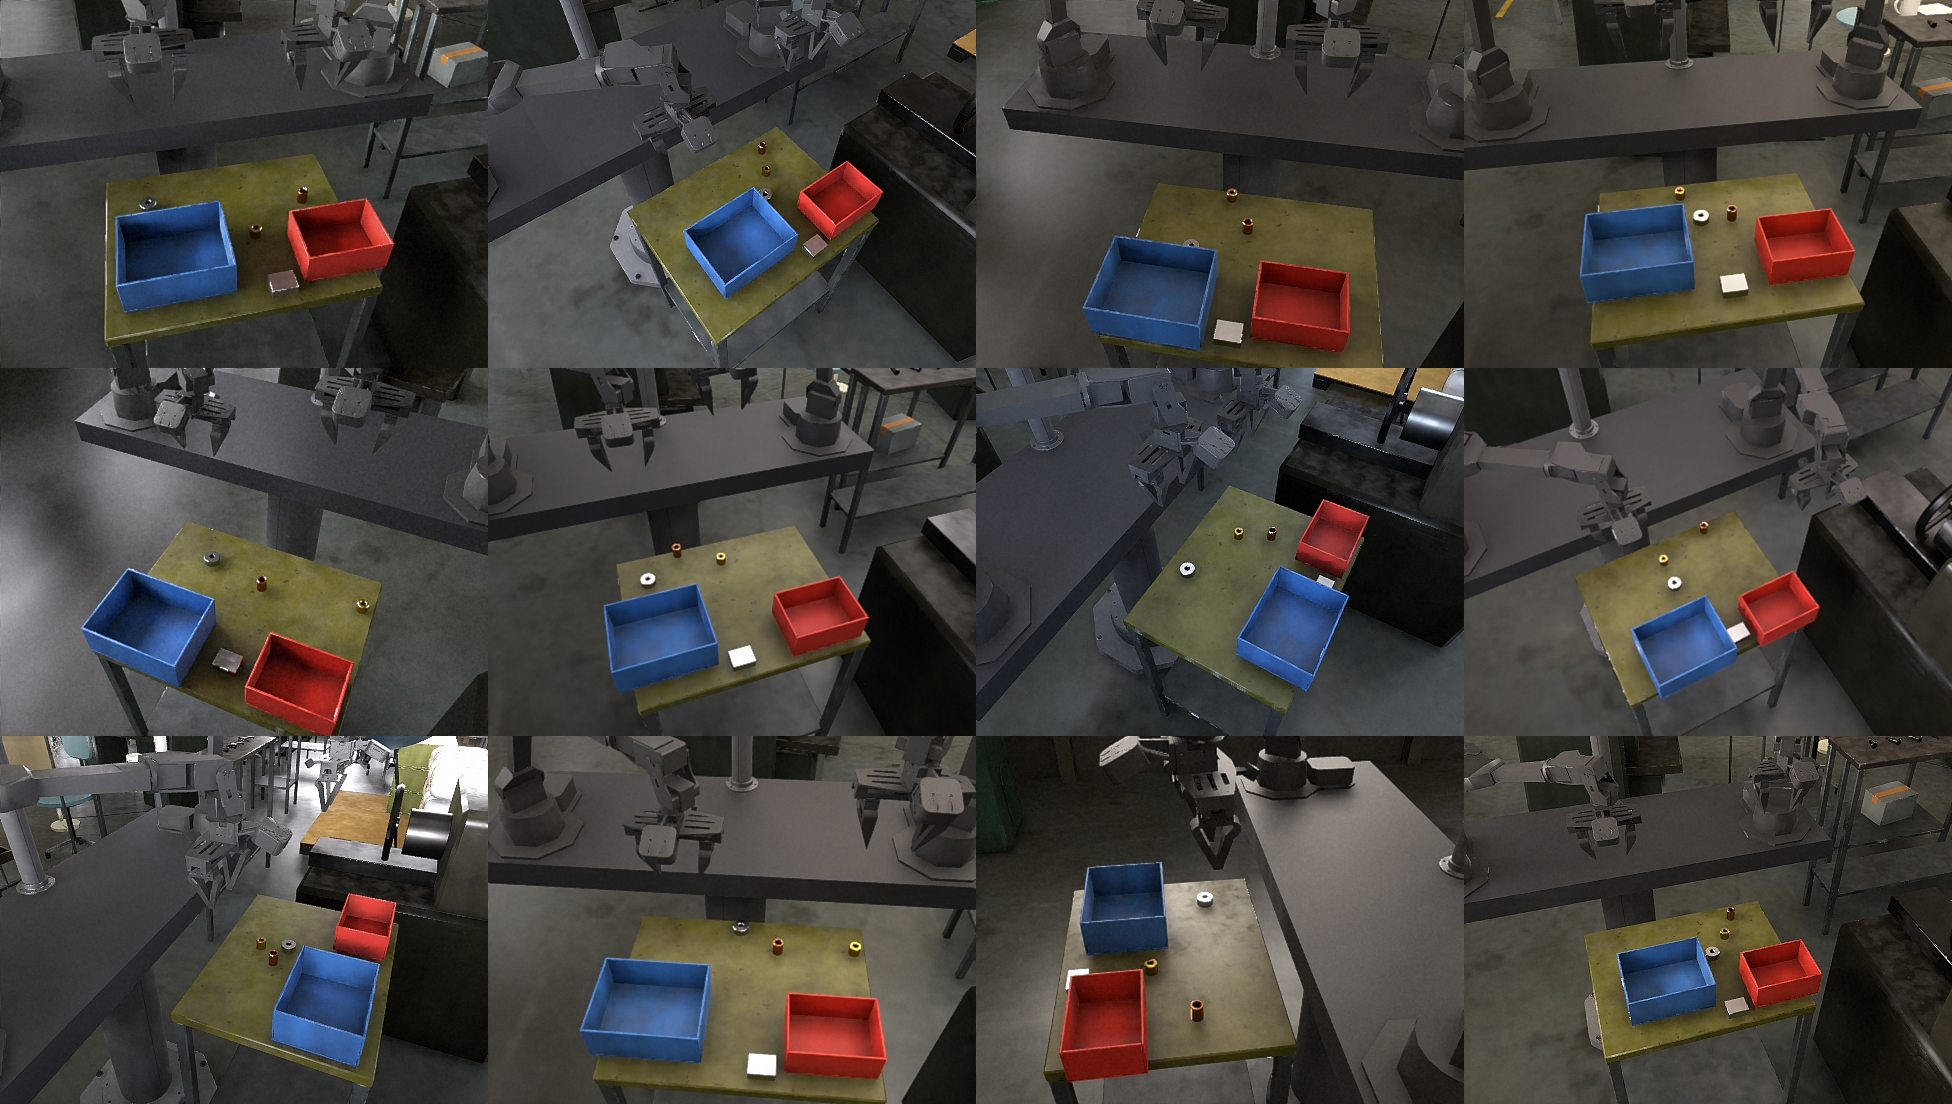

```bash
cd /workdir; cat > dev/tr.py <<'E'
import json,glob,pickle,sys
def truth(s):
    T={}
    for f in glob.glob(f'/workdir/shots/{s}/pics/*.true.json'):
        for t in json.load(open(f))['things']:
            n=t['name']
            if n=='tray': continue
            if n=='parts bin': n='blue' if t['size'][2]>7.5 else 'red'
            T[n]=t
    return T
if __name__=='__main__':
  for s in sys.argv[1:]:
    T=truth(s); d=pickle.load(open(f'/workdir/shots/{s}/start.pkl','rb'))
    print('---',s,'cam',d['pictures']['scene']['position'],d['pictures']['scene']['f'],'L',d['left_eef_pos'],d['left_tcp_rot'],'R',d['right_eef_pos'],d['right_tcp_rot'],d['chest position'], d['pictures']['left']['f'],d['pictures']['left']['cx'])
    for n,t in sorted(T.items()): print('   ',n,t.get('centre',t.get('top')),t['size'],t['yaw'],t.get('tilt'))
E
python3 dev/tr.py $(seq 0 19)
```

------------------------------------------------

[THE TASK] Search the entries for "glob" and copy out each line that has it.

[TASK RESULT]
import json,glob,pickle,sys
    for f in glob.glob(f'/workdir/shots/{s}/pics/*.true.json'):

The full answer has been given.